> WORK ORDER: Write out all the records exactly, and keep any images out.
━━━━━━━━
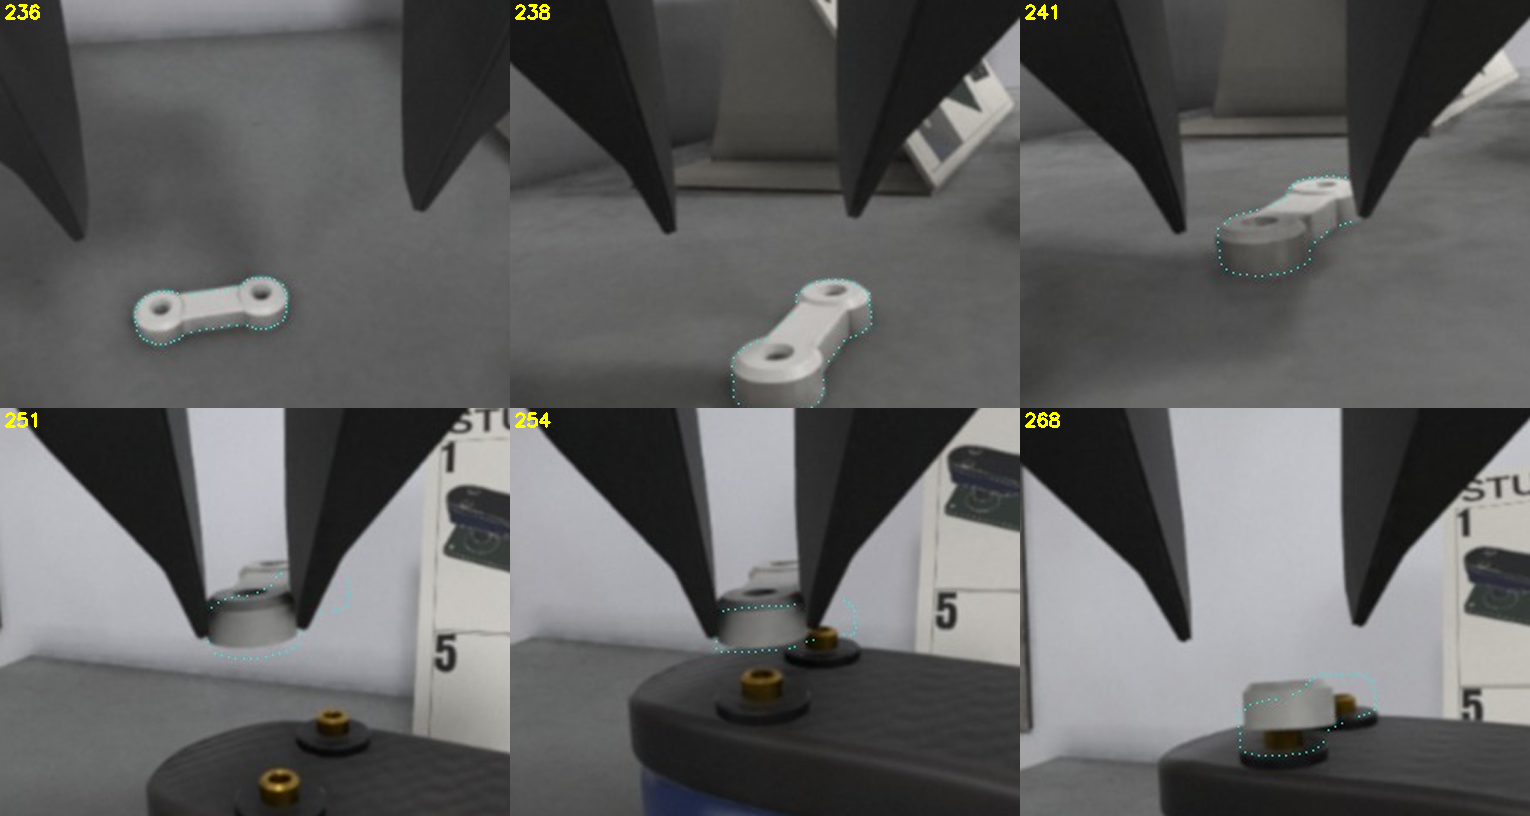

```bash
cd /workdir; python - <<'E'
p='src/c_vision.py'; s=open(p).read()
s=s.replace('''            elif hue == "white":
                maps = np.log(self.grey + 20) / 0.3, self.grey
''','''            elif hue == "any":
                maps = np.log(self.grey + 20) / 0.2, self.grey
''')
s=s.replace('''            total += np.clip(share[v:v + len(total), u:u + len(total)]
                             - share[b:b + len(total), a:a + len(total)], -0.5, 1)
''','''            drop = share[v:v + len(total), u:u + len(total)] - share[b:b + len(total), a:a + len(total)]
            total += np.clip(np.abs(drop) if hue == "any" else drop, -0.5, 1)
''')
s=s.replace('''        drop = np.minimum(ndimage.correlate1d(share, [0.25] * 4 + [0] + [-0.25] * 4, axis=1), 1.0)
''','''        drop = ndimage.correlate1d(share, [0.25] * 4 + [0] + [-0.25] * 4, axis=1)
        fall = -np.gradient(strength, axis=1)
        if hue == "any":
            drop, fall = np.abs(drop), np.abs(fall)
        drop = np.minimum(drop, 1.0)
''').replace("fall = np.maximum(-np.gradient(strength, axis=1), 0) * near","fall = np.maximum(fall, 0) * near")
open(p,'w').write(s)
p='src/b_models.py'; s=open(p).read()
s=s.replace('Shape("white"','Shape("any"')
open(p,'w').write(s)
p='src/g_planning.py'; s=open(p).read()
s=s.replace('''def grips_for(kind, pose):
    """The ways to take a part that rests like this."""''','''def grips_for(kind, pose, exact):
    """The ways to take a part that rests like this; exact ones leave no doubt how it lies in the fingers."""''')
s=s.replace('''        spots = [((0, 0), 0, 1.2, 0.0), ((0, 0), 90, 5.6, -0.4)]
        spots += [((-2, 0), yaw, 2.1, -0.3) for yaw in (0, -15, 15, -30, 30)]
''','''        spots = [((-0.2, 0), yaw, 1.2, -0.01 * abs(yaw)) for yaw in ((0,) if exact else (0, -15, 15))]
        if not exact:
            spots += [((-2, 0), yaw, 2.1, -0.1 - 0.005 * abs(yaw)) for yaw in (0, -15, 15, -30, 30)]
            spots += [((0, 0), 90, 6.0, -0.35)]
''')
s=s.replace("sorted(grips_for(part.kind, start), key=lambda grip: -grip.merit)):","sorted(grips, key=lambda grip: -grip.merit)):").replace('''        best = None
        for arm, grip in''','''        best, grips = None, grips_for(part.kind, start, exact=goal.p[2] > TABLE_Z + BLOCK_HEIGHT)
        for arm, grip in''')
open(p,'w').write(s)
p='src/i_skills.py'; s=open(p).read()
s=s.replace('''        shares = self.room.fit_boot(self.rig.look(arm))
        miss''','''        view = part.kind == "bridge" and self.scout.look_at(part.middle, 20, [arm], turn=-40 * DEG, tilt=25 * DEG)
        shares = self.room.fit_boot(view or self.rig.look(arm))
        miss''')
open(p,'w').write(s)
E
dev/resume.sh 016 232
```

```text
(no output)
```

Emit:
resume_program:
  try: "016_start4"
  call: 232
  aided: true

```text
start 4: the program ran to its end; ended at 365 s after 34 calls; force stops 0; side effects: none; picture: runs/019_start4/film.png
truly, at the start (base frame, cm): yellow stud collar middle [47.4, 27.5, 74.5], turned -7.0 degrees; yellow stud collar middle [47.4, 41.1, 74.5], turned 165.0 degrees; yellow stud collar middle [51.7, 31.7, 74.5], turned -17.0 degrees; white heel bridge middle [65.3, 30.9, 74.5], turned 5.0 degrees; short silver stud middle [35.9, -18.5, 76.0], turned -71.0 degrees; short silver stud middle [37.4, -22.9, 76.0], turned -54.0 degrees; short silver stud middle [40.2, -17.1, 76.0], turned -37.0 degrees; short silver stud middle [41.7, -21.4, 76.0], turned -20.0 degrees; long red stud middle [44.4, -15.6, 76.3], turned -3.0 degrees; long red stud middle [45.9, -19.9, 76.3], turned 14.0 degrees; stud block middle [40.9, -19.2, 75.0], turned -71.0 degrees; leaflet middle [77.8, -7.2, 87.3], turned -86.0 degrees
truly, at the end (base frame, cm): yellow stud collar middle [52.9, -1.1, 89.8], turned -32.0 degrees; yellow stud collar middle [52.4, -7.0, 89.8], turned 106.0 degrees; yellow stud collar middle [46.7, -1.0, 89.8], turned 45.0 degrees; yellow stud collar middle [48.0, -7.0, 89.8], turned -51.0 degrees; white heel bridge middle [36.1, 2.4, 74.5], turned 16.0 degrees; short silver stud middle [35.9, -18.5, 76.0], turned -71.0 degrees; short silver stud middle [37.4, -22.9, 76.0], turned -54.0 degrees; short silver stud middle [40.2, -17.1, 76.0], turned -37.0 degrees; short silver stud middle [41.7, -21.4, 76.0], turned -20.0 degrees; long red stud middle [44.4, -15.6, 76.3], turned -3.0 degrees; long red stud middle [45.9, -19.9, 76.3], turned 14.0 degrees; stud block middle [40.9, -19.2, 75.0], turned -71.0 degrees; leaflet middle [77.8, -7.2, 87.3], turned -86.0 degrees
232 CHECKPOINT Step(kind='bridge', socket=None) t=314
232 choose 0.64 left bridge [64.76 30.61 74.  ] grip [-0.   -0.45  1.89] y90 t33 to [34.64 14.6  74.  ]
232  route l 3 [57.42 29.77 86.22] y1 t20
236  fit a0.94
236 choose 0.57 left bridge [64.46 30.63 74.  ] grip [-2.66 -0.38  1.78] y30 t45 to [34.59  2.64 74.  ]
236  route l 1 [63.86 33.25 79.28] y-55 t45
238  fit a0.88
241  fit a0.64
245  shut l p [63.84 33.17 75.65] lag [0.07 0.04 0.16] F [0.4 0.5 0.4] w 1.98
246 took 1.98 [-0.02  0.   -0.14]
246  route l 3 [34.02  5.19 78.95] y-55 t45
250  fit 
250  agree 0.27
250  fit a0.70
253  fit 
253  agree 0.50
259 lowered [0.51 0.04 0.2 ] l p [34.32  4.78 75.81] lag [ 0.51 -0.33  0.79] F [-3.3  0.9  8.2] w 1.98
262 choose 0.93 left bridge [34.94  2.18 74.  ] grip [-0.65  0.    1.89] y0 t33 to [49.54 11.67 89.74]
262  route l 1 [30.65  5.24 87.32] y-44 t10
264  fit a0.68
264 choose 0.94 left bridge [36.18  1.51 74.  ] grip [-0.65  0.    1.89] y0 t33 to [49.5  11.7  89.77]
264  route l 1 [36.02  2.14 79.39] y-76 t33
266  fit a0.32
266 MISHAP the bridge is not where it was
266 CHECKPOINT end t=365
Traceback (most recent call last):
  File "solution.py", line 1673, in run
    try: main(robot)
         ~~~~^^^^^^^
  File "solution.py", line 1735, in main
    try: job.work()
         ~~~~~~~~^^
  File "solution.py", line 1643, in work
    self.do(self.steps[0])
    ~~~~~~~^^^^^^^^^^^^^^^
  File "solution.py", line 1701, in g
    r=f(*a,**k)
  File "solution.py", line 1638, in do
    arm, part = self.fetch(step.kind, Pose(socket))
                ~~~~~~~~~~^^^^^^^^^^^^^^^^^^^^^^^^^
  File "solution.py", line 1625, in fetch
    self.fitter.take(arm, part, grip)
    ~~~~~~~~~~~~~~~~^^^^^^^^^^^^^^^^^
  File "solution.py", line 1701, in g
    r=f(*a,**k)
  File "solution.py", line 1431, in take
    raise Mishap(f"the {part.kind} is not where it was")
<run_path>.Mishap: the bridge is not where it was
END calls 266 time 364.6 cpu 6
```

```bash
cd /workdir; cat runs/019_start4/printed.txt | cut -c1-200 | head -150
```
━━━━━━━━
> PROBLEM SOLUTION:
```bash
cd /workdir; python - <<'E'
p='src/c_vision.py'; s=open(p).read()
s=s.replace('''            elif hue == "white":
                maps = np.log(self.grey + 20) / 0.3, self.grey
''','''            elif hue == "any":
                maps = np.log(self.grey + 20) / 0.2, self.grey
''')
s=s.replace('''            total += np.clip(share[v:v + len(total), u:u + len(total)]
                             - share[b:b + len(total), a:a + len(total)], -0.5, 1)
''','''            drop = share[v:v + len(total), u:u + len(total)] - share[b:b + len(total), a:a + len(total)]
            total += np.clip(np.abs(drop) if hue == "any" else drop, -0.5, 1)
''')
s=s.replace('''        drop = np.minimum(ndimage.correlate1d(share, [0.25] * 4 + [0] + [-0.25] * 4, axis=1), 1.0)
''','''        drop = ndimage.correlate1d(share, [0.25] * 4 + [0] + [-0.25] * 4, axis=1)
        fall = -np.gradient(strength, axis=1)
        if hue == "any":
            drop, fall = np.abs(drop), np.abs(fall)
        drop = np.minimum(drop, 1.0)
''').replace("fall = np.maximum(-np.gradient(strength, axis=1), 0) * near","fall = np.maximum(fall, 0) * near")
open(p,'w').write(s)
p='src/b_models.py'; s=open(p).read()
s=s.replace('Shape("white"','Shape("any"')
open(p,'w').write(s)
p='src/g_planning.py'; s=open(p).read()
s=s.replace('''def grips_for(kind, pose):
    """The ways to take a part that rests like this."""''','''def grips_for(kind, pose, exact):
    """The ways to take a part that rests like this; exact ones leave no doubt how it lies in the fingers."""''')
s=s.replace('''        spots = [((0, 0), 0, 1.2, 0.0), ((0, 0), 90, 5.6, -0.4)]
        spots += [((-2, 0), yaw, 2.1, -0.3) for yaw in (0, -15, 15, -30, 30)]
''','''        spots = [((-0.2, 0), yaw, 1.2, -0.01 * abs(yaw)) for yaw in ((0,) if exact else (0, -15, 15))]
        if not exact:
            spots += [((-2, 0), yaw, 2.1, -0.1 - 0.005 * abs(yaw)) for yaw in (0, -15, 15, -30, 30)]
            spots += [((0, 0), 90, 6.0, -0.35)]
''')
s=s.replace("sorted(grips_for(part.kind, start), key=lambda grip: -grip.merit)):","sorted(grips, key=lambda grip: -grip.merit)):").replace('''        best = None
        for arm, grip in''','''        best, grips = None, grips_for(part.kind, start, exact=goal.p[2] > TABLE_Z + BLOCK_HEIGHT)
        for arm, grip in''')
open(p,'w').write(s)
p='src/i_skills.py'; s=open(p).read()
s=s.replace('''        shares = self.room.fit_boot(self.rig.look(arm))
        miss''','''        view = part.kind == "bridge" and self.scout.look_at(part.middle, 20, [arm], turn=-40 * DEG, tilt=25 * DEG)
        shares = self.room.fit_boot(view or self.rig.look(arm))
        miss''')
open(p,'w').write(s)
E
dev/resume.sh 016 232
```

```text
(no output)
```

Emit:
resume_program:
  try: "016_start4"
  call: 232
  aided: true

```text
start 4: the program ran to its end; ended at 365 s after 34 calls; force stops 0; side effects: none; picture: runs/019_start4/film.png
truly, at the start (base frame, cm): yellow stud collar middle [47.4, 27.5, 74.5], turned -7.0 degrees; yellow stud collar middle [47.4, 41.1, 74.5], turned 165.0 degrees; yellow stud collar middle [51.7, 31.7, 74.5], turned -17.0 degrees; white heel bridge middle [65.3, 30.9, 74.5], turned 5.0 degrees; short silver stud middle [35.9, -18.5, 76.0], turned -71.0 degrees; short silver stud middle [37.4, -22.9, 76.0], turned -54.0 degrees; short silver stud middle [40.2, -17.1, 76.0], turned -37.0 degrees; short silver stud middle [41.7, -21.4, 76.0], turned -20.0 degrees; long red stud middle [44.4, -15.6, 76.3], turned -3.0 degrees; long red stud middle [45.9, -19.9, 76.3], turned 14.0 degrees; stud block middle [40.9, -19.2, 75.0], turned -71.0 degrees; leaflet middle [77.8, -7.2, 87.3], turned -86.0 degrees
truly, at the end (base frame, cm): yellow stud collar middle [52.9, -1.1, 89.8], turned -32.0 degrees; yellow stud collar middle [52.4, -7.0, 89.8], turned 106.0 degrees; yellow stud collar middle [46.7, -1.0, 89.8], turned 45.0 degrees; yellow stud collar middle [48.0, -7.0, 89.8], turned -51.0 degrees; white heel bridge middle [36.1, 2.4, 74.5], turned 16.0 degrees; short silver stud middle [35.9, -18.5, 76.0], turned -71.0 degrees; short silver stud middle [37.4, -22.9, 76.0], turned -54.0 degrees; short silver stud middle [40.2, -17.1, 76.0], turned -37.0 degrees; short silver stud middle [41.7, -21.4, 76.0], turned -20.0 degrees; long red stud middle [44.4, -15.6, 76.3], turned -3.0 degrees; long red stud middle [45.9, -19.9, 76.3], turned 14.0 degrees; stud block middle [40.9, -19.2, 75.0], turned -71.0 degrees; leaflet middle [77.8, -7.2, 87.3], turned -86.0 degrees
232 CHECKPOINT Step(kind='bridge', socket=None) t=314
232 choose 0.64 left bridge [64.76 30.61 74.  ] grip [-0.   -0.45  1.89] y90 t33 to [34.64 14.6  74.  ]
232  route l 3 [57.42 29.77 86.22] y1 t20
236  fit a0.94
236 choose 0.57 left bridge [64.46 30.63 74.  ] grip [-2.66 -0.38  1.78] y30 t45 to [34.59  2.64 74.  ]
236  route l 1 [63.86 33.25 79.28] y-55 t45
238  fit a0.88
241  fit a0.64
245  shut l p [63.84 33.17 75.65] lag [0.07 0.04 0.16] F [0.4 0.5 0.4] w 1.98
246 took 1.98 [-0.02  0.   -0.14]
246  route l 3 [34.02  5.19 78.95] y-55 t45
250  fit 
250  agree 0.27
250  fit a0.70
253  fit 
253  agree 0.50
259 lowered [0.51 0.04 0.2 ] l p [34.32  4.78 75.81] lag [ 0.51 -0.33  0.79] F [-3.3  0.9  8.2] w 1.98
262 choose 0.93 left bridge [34.94  2.18 74.  ] grip [-0.65  0.    1.89] y0 t33 to [49.54 11.67 89.74]
262  route l 1 [30.65  5.24 87.32] y-44 t10
264  fit a0.68
264 choose 0.94 left bridge [36.18  1.51 74.  ] grip [-0.65  0.    1.89] y0 t33 to [49.5  11.7  89.77]
264  route l 1 [36.02  2.14 79.39] y-76 t33
266  fit a0.32
266 MISHAP the bridge is not where it was
266 CHECKPOINT end t=365
Traceback (most recent call last):
  File "solution.py", line 1673, in run
    try: main(robot)
         ~~~~^^^^^^^
  File "solution.py", line 1735, in main
    try: job.work()
         ~~~~~~~~^^
  File "solution.py", line 1643, in work
    self.do(self.steps[0])
    ~~~~~~~^^^^^^^^^^^^^^^
  File "solution.py", line 1701, in g
    r=f(*a,**k)
  File "solution.py", line 1638, in do
    arm, part = self.fetch(step.kind, Pose(socket))
                ~~~~~~~~~~^^^^^^^^^^^^^^^^^^^^^^^^^
  File "solution.py", line 1625, in fetch
    self.fitter.take(arm, part, grip)
    ~~~~~~~~~~~~~~~~^^^^^^^^^^^^^^^^^
  File "solution.py", line 1701, in g
    r=f(*a,**k)
  File "solution.py", line 1431, in take
    raise Mishap(f"the {part.kind} is not where it was")
<run_path>.Mishap: the bridge is not where it was
END calls 266 time 364.6 cpu 6
```

```bash
cd /workdir; cat runs/019_start4/printed.txt | cut -c1-200 | head -150
```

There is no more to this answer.